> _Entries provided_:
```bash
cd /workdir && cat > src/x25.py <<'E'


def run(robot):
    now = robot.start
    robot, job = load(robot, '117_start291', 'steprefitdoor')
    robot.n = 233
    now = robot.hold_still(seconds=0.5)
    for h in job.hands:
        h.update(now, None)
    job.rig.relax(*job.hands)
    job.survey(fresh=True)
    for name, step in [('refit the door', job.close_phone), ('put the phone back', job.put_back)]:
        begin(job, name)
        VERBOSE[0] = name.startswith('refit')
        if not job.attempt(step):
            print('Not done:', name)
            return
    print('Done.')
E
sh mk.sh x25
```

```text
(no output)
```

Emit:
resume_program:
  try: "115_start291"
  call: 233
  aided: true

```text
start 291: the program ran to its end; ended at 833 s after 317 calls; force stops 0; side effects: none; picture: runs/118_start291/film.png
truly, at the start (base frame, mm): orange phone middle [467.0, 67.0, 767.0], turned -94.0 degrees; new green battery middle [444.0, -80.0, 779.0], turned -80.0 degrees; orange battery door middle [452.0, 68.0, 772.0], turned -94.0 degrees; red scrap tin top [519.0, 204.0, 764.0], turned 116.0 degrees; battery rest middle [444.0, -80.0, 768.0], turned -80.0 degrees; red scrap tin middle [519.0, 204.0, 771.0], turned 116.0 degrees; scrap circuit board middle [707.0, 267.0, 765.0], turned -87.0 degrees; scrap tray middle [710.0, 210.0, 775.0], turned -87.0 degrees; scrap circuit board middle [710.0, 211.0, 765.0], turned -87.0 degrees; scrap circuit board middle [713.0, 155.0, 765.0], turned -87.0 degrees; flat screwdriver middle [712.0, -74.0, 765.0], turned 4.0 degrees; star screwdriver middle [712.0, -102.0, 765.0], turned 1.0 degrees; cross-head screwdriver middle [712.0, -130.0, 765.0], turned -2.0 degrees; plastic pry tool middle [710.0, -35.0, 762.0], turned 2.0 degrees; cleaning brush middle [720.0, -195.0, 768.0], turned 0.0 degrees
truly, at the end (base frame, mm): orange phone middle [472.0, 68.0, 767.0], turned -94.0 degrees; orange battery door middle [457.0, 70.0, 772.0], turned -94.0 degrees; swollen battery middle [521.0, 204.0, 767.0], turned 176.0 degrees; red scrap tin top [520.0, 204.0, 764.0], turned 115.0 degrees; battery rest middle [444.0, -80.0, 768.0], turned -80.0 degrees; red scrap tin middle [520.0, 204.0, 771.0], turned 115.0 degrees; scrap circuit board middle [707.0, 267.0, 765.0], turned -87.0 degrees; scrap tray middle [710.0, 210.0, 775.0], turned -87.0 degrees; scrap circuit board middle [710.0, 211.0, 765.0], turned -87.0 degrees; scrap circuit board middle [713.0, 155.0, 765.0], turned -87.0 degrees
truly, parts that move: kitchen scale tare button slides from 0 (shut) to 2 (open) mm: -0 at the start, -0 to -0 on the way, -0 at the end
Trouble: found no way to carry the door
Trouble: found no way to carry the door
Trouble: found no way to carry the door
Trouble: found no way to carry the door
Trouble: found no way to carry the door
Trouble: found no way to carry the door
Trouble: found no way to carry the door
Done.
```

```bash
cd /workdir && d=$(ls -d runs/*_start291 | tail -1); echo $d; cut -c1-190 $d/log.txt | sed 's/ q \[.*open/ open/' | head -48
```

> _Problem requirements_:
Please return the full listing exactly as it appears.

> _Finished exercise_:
```bash
cd /workdir && cat > src/x25.py <<'E'


def run(robot):
    now = robot.start
    robot, job = load(robot, '117_start291', 'steprefitdoor')
    robot.n = 233
    now = robot.hold_still(seconds=0.5)
    for h in job.hands:
        h.update(now, None)
    job.rig.relax(*job.hands)
    job.survey(fresh=True)
    for name, step in [('refit the door', job.close_phone), ('put the phone back', job.put_back)]:
        begin(job, name)
        VERBOSE[0] = name.startswith('refit')
        if not job.attempt(step):
            print('Not done:', name)
            return
    print('Done.')
E
sh mk.sh x25
```

```text
(no output)
```

Emit:
resume_program:
  try: "115_start291"
  call: 233
  aided: true

```text
start 291: the program ran to its end; ended at 833 s after 317 calls; force stops 0; side effects: none; picture: runs/118_start291/film.png
truly, at the start (base frame, mm): orange phone middle [467.0, 67.0, 767.0], turned -94.0 degrees; new green battery middle [444.0, -80.0, 779.0], turned -80.0 degrees; orange battery door middle [452.0, 68.0, 772.0], turned -94.0 degrees; red scrap tin top [519.0, 204.0, 764.0], turned 116.0 degrees; battery rest middle [444.0, -80.0, 768.0], turned -80.0 degrees; red scrap tin middle [519.0, 204.0, 771.0], turned 116.0 degrees; scrap circuit board middle [707.0, 267.0, 765.0], turned -87.0 degrees; scrap tray middle [710.0, 210.0, 775.0], turned -87.0 degrees; scrap circuit board middle [710.0, 211.0, 765.0], turned -87.0 degrees; scrap circuit board middle [713.0, 155.0, 765.0], turned -87.0 degrees; flat screwdriver middle [712.0, -74.0, 765.0], turned 4.0 degrees; star screwdriver middle [712.0, -102.0, 765.0], turned 1.0 degrees; cross-head screwdriver middle [712.0, -130.0, 765.0], turned -2.0 degrees; plastic pry tool middle [710.0, -35.0, 762.0], turned 2.0 degrees; cleaning brush middle [720.0, -195.0, 768.0], turned 0.0 degrees
truly, at the end (base frame, mm): orange phone middle [472.0, 68.0, 767.0], turned -94.0 degrees; orange battery door middle [457.0, 70.0, 772.0], turned -94.0 degrees; swollen battery middle [521.0, 204.0, 767.0], turned 176.0 degrees; red scrap tin top [520.0, 204.0, 764.0], turned 115.0 degrees; battery rest middle [444.0, -80.0, 768.0], turned -80.0 degrees; red scrap tin middle [520.0, 204.0, 771.0], turned 115.0 degrees; scrap circuit board middle [707.0, 267.0, 765.0], turned -87.0 degrees; scrap tray middle [710.0, 210.0, 775.0], turned -87.0 degrees; scrap circuit board middle [710.0, 211.0, 765.0], turned -87.0 degrees; scrap circuit board middle [713.0, 155.0, 765.0], turned -87.0 degrees
truly, parts that move: kitchen scale tare button slides from 0 (shut) to 2 (open) mm: -0 at the start, -0 to -0 on the way, -0 at the end
Trouble: found no way to carry the door
Trouble: found no way to carry the door
Trouble: found no way to carry the door
Trouble: found no way to carry the door
Trouble: found no way to carry the door
Trouble: found no way to carry the door
Trouble: found no way to carry the door
Done.
```

```bash
cd /workdir && d=$(ls -d runs/*_start291 | tail -1); echo $d; cut -c1-190 $d/log.txt | sed 's/ q \[.*open/ open/' | head -48
```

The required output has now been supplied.